Cook points out that although “design has always been concerned with connecting thinking to doing, strategic design shapes ideas by reframing problems, defining opportunities, specifying intentions and stewarding efforts toward the realization of better outcomes.”

Diverse participants, collaborative process

During the program, which takes place at RISD from August 2–8, the two dozen strategists and policy makers selected to participate will work with concrete tools that help translate the idea of collaborative innovation from an abstract concept into a replicable process. The 14 women and 10 men participating come from a wide range of backgrounds, serve in diverse roles and are at various stages of their careers.
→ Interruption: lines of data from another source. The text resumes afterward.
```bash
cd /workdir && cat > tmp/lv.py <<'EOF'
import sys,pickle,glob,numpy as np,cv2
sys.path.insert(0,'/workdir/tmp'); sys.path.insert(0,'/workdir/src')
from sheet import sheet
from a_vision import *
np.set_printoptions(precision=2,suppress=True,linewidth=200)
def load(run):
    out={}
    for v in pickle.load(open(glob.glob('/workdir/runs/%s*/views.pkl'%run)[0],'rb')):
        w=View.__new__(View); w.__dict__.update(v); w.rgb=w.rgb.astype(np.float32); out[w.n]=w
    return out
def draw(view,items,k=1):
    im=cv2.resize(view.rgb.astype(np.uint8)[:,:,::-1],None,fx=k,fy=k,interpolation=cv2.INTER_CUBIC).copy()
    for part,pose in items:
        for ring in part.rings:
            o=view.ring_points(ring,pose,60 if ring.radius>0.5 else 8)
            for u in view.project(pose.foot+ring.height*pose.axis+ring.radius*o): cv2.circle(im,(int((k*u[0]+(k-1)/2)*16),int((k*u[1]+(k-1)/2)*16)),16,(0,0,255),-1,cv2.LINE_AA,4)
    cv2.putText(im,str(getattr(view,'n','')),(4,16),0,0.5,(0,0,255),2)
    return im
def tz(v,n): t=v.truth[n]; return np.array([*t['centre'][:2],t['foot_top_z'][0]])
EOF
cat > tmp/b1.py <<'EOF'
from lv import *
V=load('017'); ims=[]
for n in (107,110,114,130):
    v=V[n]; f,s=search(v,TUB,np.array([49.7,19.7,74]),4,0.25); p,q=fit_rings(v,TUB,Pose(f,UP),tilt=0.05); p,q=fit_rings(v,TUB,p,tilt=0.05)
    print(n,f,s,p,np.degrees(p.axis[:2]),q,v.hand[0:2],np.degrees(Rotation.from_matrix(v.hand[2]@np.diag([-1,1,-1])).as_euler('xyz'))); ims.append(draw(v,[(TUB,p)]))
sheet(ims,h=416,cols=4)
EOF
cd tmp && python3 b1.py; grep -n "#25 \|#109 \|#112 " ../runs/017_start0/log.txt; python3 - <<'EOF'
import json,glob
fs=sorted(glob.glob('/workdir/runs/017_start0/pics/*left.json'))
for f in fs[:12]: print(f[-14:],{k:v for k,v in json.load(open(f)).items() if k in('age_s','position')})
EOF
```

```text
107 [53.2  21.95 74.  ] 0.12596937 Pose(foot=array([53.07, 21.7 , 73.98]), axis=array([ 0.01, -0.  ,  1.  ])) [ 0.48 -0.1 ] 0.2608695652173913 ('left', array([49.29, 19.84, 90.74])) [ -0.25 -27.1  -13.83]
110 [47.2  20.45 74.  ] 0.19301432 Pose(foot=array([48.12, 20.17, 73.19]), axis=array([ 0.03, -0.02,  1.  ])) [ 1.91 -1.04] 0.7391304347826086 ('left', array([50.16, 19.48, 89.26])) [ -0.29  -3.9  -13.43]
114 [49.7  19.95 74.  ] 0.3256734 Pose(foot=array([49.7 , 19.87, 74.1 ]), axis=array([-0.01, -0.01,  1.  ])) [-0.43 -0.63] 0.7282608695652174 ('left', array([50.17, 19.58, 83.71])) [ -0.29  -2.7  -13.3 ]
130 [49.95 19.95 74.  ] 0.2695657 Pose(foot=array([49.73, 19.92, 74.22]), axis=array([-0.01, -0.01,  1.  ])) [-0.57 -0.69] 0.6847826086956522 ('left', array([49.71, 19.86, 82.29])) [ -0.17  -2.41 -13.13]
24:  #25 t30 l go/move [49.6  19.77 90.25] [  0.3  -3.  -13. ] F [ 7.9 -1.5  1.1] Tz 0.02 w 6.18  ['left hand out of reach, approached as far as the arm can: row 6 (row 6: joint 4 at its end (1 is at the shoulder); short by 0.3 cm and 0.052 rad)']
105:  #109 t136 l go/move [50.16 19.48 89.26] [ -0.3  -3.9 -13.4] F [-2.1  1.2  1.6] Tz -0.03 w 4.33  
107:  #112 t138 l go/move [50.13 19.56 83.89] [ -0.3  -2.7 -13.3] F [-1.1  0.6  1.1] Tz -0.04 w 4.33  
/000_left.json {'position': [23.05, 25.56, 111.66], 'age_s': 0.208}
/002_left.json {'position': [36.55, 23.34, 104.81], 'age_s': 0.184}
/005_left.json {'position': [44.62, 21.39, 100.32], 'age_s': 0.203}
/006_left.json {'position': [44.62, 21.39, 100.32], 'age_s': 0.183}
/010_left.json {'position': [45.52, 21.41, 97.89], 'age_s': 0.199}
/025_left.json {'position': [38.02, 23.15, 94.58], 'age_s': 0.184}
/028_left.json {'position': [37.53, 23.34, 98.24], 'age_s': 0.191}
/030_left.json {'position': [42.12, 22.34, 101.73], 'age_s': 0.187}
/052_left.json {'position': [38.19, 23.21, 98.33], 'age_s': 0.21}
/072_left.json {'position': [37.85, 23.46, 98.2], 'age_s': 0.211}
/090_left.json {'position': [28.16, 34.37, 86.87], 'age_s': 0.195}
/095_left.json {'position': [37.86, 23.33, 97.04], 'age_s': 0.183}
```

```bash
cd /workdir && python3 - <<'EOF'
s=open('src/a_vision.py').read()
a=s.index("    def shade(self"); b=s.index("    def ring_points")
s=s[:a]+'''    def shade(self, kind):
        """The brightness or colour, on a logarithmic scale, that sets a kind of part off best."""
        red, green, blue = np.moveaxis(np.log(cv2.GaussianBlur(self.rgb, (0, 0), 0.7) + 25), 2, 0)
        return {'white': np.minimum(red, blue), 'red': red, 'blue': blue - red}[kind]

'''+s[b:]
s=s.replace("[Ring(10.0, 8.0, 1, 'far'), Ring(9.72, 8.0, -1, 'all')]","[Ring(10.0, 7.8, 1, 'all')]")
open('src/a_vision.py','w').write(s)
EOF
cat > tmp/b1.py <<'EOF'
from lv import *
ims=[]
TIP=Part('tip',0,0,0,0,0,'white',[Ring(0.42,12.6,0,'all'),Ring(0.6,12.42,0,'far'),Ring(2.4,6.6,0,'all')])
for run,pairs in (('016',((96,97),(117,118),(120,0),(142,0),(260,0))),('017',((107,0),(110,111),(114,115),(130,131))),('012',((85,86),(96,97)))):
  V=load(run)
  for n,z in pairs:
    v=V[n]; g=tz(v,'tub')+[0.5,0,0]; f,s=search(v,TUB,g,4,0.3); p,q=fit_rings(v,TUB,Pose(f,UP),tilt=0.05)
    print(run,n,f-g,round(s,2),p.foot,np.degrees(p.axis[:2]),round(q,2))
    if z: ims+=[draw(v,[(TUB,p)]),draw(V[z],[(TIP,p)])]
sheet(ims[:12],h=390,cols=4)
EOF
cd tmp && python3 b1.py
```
Among the participants is a former spokesperson for the US Embassy in Kabul and a former US chargé d’affaires to Venezuela who was expelled from Venezuela by that country’s president. There’s also a subject matter expert for the CIA’s Thinkspace, a Department of Defense advisor for Special Operations and Irregular Warfare, a social entrepreneur and “philanthropunk,” a process improvement consultant for the Federal Deposit Insurance Corporation, an energy efficiency expert and community liaison from the US Department of Housing and Urban Development, and a FEMA project specialist for the US Department of Health and Human Services. All participants share a desire to learn more about what human-centered design can bring to the arena of public policy.

“We are thrilled with this cohort,” notes Storrow, a senior advisor for innovation and director of The Collaboratory.  “They’re a remarkable group of people. It will be fascinating to see what they do together at the Institute. We’re also looking forward to seeing how they introduce design methods when they get back to their workplaces. Clearly, none of this would be happening without RISD. RISD is magic!”

After an introduction to the design process and hearing from experts in strategic design, participants will grapple with a case study based on the decentralized models of electrical power supply that are currently challenging traditional electricity production paradigms around the world. Site visits to four regional enterprises focused on sustainability will be followed by two and a half days of intensive studio work. During that time, participants will collaborate in groups to develop proposed solutions that will ultimately be presented to a panel of guest critics poised to offer valuable feedback.

The energy market case study is expected to help policy makers begin to grasp the real value of the design process to the work they do. “We’ll use this platform to introduce a toolkit for design action that participants can take back to Washington and use in their everyday decision-making challenges,” says Martinez. “We’ll give them the foundation and confidence they need to chew up this kind of problem.”